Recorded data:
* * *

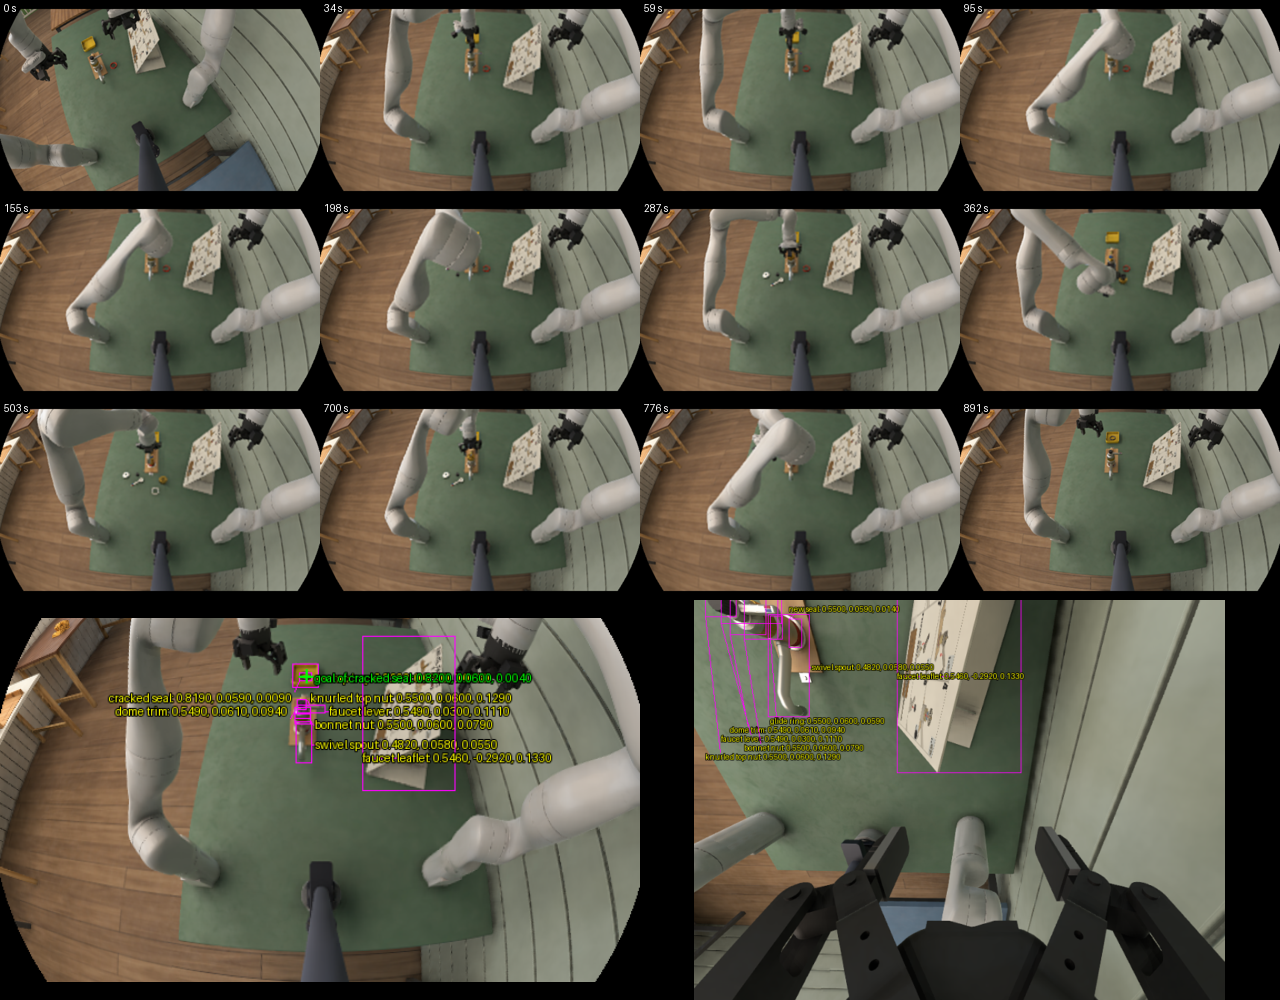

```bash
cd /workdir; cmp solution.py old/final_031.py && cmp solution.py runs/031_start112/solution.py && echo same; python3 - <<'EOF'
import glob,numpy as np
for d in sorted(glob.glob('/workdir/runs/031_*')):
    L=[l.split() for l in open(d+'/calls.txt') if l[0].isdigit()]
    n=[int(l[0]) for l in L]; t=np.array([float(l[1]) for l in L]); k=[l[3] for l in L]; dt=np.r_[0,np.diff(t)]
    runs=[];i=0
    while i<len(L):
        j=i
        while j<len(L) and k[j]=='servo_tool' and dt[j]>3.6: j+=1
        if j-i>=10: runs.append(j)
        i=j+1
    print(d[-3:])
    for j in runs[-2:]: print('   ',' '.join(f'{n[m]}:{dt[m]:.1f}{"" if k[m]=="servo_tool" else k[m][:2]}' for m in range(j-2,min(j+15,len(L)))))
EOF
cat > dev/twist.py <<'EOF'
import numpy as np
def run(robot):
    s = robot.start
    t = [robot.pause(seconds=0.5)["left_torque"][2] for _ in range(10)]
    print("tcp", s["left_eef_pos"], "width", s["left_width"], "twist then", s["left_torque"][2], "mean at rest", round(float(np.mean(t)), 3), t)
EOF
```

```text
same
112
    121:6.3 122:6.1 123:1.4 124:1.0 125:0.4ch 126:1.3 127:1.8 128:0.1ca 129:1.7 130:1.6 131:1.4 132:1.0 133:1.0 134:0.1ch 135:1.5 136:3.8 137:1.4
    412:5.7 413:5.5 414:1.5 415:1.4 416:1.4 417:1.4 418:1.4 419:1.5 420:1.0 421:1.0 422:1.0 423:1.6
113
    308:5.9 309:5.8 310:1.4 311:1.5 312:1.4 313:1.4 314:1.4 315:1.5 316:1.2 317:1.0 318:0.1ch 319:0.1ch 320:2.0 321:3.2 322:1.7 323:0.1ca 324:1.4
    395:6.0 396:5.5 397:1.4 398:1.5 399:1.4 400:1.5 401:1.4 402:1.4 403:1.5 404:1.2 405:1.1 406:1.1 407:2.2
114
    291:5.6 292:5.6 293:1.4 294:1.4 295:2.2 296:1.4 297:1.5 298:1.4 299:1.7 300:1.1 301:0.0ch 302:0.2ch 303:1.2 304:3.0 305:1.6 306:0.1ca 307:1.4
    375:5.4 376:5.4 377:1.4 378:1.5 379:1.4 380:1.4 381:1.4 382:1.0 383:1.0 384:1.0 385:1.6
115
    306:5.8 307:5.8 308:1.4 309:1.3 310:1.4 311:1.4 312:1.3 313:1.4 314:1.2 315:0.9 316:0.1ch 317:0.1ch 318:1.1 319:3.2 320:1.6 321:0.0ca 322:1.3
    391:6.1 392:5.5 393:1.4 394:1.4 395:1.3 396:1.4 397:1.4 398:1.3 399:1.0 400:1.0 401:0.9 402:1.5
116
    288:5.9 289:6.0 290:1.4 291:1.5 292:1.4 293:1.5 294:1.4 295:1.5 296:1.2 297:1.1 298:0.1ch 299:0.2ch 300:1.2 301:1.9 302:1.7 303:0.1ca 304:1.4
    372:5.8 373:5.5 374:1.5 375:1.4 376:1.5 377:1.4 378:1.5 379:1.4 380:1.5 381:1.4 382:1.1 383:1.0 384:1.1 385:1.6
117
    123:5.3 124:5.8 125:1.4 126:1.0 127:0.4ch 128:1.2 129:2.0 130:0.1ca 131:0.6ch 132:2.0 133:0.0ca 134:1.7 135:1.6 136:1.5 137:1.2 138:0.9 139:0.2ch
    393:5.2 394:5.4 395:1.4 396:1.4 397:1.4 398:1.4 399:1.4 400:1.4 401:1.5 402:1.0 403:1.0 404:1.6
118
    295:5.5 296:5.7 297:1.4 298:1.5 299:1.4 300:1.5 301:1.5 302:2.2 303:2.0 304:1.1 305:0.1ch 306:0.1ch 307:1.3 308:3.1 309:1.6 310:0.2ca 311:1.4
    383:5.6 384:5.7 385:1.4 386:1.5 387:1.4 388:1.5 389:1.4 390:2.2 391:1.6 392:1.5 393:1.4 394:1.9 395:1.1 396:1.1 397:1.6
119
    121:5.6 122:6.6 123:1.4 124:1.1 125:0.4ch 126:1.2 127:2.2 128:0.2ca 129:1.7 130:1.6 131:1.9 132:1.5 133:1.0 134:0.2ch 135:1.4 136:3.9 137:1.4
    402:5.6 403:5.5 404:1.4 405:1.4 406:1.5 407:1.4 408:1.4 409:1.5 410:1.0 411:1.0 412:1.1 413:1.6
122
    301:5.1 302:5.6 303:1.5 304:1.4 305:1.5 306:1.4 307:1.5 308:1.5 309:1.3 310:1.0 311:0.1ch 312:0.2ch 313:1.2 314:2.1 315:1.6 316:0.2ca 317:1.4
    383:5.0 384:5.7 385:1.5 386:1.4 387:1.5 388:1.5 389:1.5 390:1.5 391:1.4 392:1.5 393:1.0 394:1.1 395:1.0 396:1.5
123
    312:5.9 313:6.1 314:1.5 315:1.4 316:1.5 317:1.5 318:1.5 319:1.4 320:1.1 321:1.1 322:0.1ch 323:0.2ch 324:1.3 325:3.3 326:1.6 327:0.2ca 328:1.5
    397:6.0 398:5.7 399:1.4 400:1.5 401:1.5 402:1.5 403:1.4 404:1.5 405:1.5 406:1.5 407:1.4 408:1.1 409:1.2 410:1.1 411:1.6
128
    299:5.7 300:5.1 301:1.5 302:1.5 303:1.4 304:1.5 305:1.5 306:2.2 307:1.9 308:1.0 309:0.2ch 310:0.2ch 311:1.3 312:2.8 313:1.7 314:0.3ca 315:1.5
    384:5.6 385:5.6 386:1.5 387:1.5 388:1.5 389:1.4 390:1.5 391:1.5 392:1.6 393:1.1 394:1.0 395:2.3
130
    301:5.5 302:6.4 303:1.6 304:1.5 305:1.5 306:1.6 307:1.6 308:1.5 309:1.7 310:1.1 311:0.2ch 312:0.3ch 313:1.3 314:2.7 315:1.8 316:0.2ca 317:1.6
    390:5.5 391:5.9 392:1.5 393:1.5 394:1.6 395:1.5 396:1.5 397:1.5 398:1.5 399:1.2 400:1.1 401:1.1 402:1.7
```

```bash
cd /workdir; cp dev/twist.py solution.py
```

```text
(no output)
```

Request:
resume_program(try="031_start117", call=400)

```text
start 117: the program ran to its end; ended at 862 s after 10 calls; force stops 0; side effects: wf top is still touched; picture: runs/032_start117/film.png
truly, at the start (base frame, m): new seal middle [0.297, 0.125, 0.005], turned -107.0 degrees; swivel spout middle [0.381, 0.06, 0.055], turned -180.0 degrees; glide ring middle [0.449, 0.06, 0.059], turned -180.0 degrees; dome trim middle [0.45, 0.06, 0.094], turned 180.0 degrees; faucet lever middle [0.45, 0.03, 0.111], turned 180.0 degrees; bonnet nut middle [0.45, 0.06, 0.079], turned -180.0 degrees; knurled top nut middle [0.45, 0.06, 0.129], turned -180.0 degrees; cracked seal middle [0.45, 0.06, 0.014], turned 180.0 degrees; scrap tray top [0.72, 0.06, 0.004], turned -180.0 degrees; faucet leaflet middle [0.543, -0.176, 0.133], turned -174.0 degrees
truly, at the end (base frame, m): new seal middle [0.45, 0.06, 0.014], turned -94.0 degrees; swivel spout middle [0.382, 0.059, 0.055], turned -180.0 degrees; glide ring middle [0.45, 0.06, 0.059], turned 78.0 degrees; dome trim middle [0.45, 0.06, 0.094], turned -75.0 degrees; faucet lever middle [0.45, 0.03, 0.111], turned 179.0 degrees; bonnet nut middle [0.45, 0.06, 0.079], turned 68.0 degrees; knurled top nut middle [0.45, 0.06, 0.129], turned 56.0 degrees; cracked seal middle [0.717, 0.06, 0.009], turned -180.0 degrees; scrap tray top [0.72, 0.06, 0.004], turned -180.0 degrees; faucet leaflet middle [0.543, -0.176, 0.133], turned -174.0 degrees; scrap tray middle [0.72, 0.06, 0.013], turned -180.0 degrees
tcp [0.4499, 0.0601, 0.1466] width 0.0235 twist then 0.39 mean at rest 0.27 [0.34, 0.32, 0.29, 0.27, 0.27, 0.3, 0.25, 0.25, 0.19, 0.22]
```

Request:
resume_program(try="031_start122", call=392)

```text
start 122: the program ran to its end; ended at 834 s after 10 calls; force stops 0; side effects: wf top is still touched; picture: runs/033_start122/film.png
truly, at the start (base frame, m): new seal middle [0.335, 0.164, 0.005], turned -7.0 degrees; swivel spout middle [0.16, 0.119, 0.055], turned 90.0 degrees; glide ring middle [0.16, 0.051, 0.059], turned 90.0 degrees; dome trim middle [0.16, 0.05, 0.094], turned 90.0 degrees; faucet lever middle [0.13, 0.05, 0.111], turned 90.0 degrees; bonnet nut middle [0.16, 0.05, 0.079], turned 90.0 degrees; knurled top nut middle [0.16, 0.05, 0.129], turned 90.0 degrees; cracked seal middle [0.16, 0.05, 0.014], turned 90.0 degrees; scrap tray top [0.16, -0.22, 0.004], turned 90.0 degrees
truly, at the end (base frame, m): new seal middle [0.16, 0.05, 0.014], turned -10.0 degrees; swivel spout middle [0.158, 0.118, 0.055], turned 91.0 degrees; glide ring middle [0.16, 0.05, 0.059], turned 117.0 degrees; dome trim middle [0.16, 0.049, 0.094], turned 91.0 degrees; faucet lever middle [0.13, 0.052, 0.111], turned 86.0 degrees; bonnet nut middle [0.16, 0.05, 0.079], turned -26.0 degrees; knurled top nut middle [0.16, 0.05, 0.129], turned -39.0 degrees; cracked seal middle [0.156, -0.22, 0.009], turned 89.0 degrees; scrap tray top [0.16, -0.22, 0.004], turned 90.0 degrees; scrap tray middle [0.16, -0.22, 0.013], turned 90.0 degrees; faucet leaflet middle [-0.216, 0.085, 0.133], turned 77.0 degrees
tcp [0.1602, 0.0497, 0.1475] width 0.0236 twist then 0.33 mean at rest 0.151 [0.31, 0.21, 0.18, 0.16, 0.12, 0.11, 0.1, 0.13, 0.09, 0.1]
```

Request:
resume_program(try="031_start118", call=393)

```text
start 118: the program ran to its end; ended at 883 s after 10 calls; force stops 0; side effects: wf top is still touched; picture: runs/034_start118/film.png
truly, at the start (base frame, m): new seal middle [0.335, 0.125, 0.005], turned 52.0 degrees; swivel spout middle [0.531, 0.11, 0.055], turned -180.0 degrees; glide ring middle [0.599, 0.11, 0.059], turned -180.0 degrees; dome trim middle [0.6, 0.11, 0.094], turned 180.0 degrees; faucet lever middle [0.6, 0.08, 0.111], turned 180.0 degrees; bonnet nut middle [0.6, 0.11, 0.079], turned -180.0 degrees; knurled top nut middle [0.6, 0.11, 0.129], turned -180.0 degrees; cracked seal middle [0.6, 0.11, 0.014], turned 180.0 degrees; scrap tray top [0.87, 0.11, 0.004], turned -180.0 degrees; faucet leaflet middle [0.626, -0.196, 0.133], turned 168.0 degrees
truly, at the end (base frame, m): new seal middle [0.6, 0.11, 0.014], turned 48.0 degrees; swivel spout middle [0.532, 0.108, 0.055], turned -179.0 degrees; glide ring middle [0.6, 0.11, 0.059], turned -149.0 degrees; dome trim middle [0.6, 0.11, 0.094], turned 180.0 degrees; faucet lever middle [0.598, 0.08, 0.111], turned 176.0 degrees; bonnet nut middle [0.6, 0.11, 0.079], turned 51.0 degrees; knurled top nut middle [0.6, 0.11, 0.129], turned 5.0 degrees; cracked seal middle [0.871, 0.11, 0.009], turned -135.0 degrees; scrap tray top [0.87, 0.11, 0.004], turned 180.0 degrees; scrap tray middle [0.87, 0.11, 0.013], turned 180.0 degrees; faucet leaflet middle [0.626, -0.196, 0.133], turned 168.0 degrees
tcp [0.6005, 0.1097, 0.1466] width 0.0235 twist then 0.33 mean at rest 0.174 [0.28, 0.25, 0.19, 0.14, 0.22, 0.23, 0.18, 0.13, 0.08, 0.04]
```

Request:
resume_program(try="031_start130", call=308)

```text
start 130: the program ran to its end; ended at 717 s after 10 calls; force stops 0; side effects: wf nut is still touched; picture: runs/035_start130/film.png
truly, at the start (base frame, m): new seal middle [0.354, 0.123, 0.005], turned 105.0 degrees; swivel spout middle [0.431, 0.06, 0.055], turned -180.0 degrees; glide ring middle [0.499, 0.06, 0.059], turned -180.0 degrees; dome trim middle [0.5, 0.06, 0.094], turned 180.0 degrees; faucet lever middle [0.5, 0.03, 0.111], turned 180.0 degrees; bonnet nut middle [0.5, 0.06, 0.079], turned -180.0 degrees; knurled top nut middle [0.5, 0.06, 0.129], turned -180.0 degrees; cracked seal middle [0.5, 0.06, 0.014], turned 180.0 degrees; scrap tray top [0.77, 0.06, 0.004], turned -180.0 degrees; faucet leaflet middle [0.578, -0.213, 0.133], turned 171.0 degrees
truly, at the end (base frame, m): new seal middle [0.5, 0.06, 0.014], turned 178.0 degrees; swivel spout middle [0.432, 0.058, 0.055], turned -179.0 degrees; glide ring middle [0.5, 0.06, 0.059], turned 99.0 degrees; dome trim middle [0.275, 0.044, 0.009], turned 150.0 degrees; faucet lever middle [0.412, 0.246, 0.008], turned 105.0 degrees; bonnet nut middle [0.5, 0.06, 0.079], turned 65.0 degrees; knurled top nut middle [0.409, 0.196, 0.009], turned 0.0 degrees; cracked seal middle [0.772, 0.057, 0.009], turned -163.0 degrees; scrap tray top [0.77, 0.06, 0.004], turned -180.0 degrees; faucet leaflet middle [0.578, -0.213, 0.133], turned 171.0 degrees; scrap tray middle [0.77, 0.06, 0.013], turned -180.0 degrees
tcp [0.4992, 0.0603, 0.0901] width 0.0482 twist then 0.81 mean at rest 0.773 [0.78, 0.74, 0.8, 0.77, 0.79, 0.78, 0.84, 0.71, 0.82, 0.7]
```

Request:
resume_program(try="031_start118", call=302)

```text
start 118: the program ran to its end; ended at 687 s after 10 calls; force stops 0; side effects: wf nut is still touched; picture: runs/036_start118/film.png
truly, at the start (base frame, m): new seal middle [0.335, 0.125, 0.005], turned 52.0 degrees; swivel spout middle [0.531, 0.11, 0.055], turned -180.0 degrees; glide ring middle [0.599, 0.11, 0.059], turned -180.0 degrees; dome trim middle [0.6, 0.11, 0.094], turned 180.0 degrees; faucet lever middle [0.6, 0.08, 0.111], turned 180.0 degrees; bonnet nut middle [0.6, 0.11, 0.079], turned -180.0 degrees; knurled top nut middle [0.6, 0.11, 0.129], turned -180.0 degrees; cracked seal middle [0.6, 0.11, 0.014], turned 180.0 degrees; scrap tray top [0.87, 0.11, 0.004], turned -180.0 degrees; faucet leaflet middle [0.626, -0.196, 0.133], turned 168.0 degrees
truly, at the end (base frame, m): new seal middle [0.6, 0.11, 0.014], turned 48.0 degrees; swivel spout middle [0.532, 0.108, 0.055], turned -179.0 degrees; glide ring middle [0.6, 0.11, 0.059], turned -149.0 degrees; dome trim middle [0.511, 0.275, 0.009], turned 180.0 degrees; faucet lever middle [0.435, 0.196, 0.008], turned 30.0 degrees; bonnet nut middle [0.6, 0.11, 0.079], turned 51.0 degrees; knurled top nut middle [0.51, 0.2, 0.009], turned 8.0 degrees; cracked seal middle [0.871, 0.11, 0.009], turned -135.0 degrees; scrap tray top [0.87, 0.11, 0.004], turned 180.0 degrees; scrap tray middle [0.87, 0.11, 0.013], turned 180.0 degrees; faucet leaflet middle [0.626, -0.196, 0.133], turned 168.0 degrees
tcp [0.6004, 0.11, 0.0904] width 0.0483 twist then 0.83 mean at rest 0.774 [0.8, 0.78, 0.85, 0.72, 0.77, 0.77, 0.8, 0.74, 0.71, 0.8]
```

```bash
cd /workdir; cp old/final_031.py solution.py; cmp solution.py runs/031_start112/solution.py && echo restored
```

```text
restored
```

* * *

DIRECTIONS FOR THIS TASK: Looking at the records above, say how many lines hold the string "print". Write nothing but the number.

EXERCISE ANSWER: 3